Gabby Douglas and The Hair Dilemma

In & More..., Athletics, Black Care by 14 Comments

Gabrielle Douglas’ ponytail along with some of the criticism she received (Source: The Sarcasimist)

Gabrielle Douglas’ ponytail along with some of the criticism she received
(Source: The Sarcasimist)

Douglas is the first Afrikan American gymnast in Olympic history to become the individual All-Around Champion, and the first American gymnast to win gold in both the individual All-Around and team competitions at the same Olympics. In addition, she is the first and only American All-Around Champion to win multiple gold medals, so far.

Despite all of her accomplishments, however, Douglas was heavily criticized about how her hairstyle looked during her competitions. Her slicked back ponytail was labeled unkempt, nappy, messy, and a plethora of other names and ultimately shifted everyone’s attention from talent to the quality of her ponytail.

According to USA Today, when questioned about her hair, Douglas responded by saying, “I just simply gelled it back, put some clips in it and put it in a bun. Are you kidding me? I just made history. And you’re focusing on my hair?”

Gabrielle Douglas after hair criticism  (Source: CP Entertainment)

Gabrielle Douglas after hair criticism
(Source: CP Entertainment)

What do people expect an Afrikan American athlete, who does not have naturally straight hair, to look like while competing and sweating during the Olympics?
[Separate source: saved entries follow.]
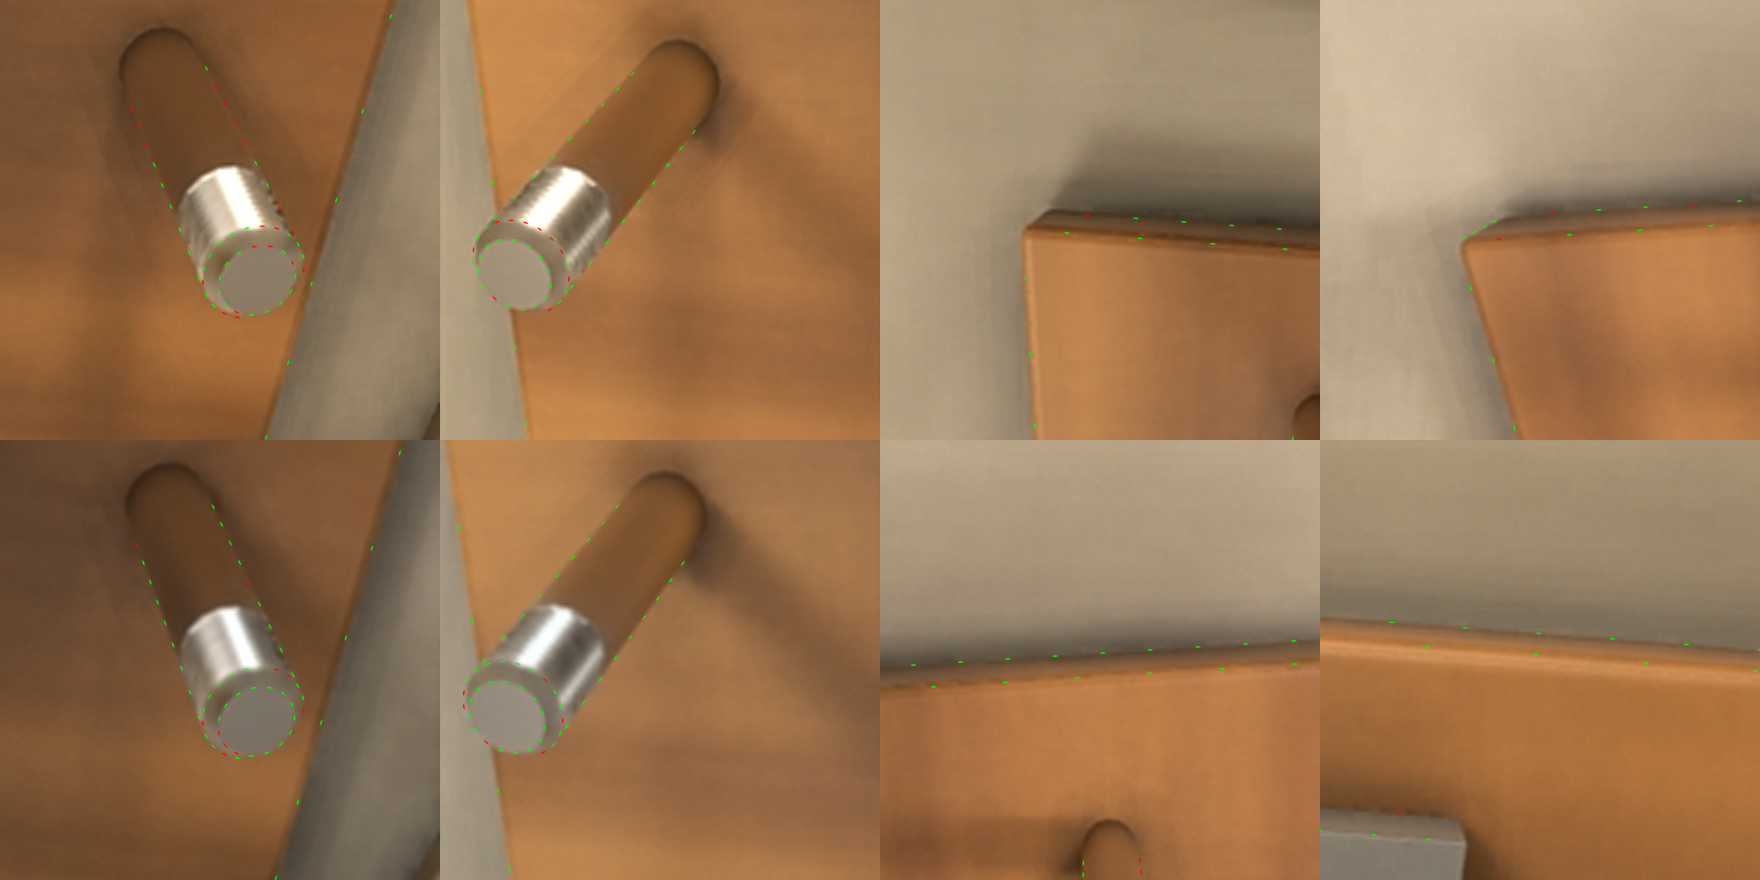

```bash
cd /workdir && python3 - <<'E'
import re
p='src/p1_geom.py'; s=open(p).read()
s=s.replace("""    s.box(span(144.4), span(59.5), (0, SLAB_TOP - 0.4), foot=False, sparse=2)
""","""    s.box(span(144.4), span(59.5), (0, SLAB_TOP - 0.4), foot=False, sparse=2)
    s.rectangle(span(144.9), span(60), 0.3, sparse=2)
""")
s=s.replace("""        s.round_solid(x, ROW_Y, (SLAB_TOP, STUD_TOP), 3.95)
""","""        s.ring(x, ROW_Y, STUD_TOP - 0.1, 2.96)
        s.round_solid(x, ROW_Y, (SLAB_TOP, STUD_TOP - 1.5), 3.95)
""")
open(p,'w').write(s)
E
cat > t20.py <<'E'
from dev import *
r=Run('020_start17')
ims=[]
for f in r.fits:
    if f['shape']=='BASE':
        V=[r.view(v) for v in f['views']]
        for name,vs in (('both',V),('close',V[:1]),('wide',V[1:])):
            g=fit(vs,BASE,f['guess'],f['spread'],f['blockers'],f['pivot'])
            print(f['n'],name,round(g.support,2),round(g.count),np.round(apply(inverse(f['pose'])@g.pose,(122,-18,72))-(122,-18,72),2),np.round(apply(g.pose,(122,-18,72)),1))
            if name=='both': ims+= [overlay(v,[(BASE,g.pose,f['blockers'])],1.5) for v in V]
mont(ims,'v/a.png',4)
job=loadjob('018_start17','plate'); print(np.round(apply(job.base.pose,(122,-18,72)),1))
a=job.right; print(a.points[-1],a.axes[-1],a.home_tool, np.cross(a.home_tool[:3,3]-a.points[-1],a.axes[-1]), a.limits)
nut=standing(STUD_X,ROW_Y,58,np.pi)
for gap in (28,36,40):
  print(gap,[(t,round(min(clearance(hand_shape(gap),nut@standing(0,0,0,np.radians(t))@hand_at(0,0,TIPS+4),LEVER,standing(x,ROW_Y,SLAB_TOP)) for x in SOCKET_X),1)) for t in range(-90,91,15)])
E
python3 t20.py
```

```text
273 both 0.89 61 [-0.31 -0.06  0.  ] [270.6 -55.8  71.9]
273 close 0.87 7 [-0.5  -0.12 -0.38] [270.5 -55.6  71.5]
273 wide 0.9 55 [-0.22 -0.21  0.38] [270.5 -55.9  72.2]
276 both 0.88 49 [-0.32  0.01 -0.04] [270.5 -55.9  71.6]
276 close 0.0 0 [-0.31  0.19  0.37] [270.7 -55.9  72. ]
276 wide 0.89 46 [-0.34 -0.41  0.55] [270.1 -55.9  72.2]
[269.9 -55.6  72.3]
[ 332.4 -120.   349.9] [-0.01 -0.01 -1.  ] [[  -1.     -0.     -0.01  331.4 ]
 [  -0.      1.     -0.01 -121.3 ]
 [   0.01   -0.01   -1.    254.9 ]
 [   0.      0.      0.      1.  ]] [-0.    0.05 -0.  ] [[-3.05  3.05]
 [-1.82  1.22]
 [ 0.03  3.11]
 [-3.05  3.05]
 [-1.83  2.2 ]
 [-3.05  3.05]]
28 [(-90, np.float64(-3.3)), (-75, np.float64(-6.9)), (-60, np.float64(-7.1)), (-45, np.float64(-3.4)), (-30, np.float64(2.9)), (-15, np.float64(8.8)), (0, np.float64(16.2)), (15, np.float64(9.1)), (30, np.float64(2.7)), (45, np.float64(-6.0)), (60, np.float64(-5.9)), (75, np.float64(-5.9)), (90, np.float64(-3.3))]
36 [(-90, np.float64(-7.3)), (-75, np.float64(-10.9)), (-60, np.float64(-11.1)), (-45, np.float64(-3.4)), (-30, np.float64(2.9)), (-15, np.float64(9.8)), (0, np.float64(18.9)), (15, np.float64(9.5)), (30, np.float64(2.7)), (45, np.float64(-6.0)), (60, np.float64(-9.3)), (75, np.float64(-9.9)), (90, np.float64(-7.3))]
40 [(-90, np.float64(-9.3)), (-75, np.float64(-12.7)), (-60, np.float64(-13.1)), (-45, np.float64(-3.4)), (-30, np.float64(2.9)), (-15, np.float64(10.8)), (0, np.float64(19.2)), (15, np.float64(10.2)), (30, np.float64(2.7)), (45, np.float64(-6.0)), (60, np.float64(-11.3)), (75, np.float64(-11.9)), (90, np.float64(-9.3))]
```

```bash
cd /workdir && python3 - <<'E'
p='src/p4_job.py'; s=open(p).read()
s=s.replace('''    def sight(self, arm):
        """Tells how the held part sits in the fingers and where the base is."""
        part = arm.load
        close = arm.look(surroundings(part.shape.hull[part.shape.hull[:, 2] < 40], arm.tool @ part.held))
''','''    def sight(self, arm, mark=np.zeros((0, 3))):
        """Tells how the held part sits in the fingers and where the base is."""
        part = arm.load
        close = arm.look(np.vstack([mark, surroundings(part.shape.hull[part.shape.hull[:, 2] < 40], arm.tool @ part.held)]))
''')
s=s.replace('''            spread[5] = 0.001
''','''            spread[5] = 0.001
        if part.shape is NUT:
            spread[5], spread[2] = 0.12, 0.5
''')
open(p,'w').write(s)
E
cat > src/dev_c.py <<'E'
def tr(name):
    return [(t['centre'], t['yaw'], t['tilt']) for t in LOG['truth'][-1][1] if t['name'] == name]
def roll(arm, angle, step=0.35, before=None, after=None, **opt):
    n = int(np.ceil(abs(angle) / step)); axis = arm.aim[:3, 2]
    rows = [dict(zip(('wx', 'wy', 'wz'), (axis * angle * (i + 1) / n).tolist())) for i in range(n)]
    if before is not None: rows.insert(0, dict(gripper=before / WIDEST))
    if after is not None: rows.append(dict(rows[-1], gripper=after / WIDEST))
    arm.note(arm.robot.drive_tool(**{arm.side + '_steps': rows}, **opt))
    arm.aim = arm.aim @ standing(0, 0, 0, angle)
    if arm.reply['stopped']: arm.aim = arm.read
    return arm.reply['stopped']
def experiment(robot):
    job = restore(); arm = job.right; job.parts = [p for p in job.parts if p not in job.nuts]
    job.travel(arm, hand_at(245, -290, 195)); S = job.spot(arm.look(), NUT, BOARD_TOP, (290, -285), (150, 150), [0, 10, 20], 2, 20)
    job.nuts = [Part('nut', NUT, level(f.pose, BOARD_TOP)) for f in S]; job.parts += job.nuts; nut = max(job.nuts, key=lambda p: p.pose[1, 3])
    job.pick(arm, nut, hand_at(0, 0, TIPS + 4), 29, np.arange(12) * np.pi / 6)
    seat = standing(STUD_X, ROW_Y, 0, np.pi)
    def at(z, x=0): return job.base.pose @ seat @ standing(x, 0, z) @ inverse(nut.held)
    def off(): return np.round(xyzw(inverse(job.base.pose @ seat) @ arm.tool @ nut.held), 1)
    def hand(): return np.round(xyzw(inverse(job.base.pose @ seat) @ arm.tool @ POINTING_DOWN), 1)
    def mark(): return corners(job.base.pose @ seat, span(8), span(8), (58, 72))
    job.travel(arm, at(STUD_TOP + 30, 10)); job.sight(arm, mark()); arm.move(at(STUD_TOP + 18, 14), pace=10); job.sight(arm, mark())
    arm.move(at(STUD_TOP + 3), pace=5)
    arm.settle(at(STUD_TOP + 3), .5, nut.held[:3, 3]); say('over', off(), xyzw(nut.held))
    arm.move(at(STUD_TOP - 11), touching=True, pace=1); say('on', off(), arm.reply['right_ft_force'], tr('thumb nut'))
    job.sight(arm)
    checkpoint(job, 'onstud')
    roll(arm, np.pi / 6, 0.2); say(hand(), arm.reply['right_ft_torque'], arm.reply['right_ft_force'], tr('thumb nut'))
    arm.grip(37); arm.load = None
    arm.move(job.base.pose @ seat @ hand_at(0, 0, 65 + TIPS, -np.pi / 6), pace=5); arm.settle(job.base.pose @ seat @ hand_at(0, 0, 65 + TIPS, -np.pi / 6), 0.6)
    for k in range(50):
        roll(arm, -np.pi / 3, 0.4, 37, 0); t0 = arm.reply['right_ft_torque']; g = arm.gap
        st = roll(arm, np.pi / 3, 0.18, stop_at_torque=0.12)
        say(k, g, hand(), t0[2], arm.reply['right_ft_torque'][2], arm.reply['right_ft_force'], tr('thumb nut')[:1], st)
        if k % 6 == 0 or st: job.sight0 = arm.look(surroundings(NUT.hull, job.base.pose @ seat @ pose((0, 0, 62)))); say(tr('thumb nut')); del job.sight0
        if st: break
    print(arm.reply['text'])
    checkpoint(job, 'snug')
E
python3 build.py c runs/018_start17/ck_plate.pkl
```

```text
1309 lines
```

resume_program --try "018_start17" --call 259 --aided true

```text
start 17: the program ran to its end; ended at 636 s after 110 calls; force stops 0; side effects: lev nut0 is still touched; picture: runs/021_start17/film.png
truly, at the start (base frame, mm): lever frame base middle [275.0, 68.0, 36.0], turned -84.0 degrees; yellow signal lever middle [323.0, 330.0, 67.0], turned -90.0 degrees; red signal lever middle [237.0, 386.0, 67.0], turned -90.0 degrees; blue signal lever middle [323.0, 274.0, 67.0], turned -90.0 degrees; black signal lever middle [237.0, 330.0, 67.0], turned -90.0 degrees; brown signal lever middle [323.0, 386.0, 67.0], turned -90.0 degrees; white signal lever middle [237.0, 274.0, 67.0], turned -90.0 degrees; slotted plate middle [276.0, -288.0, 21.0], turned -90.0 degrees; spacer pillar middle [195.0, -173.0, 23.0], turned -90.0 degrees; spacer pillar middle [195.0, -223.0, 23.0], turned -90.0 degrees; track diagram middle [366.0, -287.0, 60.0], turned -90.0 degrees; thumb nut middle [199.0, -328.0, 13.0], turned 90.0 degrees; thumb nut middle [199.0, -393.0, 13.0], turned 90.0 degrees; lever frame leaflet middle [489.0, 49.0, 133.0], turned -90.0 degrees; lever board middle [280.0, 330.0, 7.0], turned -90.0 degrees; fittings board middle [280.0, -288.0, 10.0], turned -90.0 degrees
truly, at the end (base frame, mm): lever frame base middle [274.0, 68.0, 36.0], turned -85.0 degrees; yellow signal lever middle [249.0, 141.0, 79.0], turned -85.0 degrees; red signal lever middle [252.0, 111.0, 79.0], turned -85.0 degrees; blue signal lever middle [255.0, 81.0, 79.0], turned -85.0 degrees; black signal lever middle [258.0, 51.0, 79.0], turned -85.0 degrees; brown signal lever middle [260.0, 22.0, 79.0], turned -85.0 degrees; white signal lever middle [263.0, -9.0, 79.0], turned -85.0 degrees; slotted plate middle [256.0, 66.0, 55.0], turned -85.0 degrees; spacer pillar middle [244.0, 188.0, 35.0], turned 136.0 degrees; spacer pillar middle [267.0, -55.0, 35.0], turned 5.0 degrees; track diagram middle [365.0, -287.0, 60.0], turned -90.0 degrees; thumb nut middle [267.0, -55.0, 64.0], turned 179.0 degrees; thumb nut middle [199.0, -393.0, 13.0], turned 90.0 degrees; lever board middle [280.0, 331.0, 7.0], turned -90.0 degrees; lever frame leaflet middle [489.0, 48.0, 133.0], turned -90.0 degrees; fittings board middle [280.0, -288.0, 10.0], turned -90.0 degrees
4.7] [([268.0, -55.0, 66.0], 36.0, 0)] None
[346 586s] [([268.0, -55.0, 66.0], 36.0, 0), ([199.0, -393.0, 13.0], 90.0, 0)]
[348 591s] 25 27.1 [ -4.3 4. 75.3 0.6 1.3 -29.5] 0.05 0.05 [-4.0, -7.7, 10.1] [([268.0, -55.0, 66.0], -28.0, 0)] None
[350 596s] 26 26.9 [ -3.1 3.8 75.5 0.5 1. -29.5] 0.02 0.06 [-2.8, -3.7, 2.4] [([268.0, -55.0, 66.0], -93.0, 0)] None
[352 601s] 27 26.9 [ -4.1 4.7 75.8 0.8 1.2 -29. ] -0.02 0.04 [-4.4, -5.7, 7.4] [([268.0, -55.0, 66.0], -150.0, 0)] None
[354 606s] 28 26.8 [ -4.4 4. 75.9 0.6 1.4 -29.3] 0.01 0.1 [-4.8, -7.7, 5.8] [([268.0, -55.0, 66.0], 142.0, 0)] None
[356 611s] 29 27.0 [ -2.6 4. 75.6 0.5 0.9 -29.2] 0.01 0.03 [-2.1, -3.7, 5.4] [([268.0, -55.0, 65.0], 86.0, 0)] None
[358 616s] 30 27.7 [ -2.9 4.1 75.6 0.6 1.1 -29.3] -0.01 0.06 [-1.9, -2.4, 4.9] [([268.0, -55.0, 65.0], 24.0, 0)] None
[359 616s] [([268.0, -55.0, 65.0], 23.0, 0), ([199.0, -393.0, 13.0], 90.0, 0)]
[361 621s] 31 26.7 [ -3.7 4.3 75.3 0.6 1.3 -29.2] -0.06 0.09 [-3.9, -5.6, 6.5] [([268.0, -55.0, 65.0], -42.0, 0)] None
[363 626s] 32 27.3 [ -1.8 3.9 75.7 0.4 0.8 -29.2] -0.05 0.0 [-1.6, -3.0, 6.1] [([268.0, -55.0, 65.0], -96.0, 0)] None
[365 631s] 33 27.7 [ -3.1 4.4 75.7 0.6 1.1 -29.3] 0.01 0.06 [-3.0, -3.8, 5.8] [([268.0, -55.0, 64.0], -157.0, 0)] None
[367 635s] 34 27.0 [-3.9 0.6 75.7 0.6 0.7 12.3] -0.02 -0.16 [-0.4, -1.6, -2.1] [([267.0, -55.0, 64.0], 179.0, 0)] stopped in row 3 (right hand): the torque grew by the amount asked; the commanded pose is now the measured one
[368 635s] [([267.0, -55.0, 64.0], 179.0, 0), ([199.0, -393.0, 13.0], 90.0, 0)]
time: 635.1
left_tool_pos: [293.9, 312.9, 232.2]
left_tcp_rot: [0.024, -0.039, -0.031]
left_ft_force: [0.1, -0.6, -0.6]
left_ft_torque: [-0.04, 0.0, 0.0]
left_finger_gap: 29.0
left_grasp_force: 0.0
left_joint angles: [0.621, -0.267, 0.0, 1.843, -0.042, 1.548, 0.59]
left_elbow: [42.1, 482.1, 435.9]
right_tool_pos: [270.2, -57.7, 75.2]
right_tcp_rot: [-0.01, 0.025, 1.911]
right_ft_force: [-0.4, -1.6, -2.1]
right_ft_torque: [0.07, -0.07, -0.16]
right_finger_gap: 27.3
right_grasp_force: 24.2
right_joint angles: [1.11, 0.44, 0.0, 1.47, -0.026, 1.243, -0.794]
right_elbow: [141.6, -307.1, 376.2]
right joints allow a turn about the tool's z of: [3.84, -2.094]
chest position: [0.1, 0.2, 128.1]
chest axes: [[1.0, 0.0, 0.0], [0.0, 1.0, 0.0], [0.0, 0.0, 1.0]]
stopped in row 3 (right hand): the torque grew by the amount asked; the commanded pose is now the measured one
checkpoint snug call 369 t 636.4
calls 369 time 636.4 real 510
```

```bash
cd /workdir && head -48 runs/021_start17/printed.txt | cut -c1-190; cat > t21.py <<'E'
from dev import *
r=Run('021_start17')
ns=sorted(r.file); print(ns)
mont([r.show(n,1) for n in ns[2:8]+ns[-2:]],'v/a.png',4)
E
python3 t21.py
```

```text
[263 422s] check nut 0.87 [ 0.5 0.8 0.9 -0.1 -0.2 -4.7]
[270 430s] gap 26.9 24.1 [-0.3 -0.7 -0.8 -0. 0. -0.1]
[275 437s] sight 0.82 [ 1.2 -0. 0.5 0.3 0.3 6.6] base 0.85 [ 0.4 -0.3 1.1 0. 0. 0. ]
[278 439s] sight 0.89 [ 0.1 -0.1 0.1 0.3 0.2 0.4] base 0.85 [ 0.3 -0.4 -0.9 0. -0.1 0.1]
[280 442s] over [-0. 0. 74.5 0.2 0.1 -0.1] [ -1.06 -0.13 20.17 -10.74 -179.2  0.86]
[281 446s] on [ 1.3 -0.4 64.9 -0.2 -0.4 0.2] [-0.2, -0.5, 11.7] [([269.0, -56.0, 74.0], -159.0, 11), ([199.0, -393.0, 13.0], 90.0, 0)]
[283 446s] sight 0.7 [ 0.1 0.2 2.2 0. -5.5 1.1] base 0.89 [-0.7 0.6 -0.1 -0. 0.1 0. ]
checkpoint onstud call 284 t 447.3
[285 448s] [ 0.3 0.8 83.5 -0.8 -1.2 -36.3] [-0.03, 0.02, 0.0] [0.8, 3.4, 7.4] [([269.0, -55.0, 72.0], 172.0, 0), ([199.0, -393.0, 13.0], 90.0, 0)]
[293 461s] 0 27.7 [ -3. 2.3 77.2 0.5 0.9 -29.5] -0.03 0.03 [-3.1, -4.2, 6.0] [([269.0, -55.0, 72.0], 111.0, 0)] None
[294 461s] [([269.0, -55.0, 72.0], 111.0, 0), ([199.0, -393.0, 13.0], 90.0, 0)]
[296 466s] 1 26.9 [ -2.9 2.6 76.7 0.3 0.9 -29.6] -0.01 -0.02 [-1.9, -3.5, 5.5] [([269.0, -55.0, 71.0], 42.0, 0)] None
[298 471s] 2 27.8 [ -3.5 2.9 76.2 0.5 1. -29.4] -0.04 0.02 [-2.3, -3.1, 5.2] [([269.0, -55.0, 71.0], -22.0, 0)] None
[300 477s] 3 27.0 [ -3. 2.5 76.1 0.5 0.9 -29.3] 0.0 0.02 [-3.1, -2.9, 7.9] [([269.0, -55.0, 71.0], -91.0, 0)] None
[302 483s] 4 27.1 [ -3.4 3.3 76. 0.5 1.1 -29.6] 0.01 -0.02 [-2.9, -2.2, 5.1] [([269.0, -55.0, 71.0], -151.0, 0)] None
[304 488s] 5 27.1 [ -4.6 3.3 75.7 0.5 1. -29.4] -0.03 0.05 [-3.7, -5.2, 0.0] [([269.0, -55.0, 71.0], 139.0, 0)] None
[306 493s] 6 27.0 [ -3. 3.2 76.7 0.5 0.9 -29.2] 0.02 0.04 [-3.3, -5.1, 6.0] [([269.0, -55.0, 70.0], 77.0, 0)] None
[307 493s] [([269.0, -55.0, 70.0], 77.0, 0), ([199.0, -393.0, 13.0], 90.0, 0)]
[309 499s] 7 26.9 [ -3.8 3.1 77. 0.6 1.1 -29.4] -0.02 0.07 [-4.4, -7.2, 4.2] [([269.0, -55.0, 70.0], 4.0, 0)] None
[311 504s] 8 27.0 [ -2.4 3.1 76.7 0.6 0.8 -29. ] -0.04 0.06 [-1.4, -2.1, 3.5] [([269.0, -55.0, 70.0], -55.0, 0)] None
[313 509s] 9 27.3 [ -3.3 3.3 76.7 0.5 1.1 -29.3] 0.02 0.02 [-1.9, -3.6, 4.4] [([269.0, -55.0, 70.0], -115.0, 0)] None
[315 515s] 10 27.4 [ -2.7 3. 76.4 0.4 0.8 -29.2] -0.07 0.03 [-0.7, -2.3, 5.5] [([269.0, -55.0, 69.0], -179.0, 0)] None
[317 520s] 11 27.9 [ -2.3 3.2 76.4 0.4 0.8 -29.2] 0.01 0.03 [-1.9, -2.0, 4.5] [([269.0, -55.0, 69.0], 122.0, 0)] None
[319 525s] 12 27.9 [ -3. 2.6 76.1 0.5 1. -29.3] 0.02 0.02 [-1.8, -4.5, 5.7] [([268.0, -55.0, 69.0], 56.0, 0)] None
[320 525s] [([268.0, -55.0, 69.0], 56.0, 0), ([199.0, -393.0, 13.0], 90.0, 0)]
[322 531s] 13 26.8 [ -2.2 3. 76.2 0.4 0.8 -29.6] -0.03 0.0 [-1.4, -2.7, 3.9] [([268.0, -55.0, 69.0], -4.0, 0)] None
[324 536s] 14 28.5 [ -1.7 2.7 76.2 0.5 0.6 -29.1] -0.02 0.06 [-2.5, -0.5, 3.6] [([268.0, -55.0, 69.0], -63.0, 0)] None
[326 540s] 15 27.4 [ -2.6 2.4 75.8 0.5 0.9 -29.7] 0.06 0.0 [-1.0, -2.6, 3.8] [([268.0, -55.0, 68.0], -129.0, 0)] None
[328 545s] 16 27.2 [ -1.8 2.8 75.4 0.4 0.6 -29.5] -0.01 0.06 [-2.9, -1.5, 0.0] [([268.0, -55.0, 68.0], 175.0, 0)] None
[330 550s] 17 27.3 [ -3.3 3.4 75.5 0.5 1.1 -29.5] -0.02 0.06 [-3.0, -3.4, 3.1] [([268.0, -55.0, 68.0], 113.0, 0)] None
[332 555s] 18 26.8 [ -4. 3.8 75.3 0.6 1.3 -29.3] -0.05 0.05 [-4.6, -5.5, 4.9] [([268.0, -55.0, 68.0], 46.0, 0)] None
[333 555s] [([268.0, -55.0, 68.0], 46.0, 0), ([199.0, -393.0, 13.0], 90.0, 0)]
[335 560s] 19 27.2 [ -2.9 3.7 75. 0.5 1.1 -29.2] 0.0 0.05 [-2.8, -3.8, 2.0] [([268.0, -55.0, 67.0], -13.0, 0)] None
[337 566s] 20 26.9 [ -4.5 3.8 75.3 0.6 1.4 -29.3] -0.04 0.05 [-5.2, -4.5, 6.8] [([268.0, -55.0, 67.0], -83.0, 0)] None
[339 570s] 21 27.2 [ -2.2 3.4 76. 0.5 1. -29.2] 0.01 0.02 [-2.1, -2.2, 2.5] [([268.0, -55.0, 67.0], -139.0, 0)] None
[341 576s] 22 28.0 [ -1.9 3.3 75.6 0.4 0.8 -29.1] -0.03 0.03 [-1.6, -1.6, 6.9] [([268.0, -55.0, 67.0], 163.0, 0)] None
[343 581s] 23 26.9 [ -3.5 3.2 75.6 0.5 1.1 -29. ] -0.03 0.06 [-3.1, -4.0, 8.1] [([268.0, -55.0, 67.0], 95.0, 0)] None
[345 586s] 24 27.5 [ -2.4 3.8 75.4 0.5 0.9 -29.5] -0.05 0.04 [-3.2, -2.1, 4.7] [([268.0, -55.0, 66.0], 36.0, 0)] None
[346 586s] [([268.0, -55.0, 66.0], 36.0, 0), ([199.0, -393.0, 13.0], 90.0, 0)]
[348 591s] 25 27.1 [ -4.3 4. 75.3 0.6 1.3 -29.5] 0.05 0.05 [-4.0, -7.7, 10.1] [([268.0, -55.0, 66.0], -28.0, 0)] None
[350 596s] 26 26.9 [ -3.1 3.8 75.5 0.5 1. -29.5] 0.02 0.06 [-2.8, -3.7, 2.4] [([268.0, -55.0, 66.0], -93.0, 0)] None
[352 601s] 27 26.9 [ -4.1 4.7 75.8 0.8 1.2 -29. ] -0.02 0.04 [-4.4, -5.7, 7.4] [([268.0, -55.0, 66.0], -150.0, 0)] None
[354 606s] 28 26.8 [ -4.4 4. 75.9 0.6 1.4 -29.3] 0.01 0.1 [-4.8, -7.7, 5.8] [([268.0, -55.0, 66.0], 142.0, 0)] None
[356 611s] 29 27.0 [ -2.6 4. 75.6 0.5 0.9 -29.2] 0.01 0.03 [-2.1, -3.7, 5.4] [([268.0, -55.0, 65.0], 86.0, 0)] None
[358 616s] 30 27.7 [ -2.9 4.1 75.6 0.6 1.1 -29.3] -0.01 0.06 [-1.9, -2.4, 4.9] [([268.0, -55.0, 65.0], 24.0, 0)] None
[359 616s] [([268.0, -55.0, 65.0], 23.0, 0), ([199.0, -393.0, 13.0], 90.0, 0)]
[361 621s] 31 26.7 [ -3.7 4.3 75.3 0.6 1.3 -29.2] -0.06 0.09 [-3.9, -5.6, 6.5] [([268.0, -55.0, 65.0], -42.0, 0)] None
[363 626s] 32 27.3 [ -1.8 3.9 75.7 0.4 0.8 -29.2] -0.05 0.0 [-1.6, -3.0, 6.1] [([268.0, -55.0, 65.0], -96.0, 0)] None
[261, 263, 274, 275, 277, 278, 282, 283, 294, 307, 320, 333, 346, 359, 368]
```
Other athletes have had similar issues finding hairstyles that society consider presentable that are easy to manage.

Nina Barnes, a semi-pro tennis player, can definitely understand the struggle. In an interview with the Daily Beast she stated, “There aren’t many options for a black woman with their hair doing that kind of sport. And let’s be clear—even if she cut her hair off and went bald, black people wouldn’t be satisfied. They’d call her ugly and say she looks like a man. I think she looks fine and is doing what she needs to so she can win.‘’

Venus and Serena Williams are also among the list of athletes that have been criticized about their appearance multiple times, despite their inspirational athletic careers.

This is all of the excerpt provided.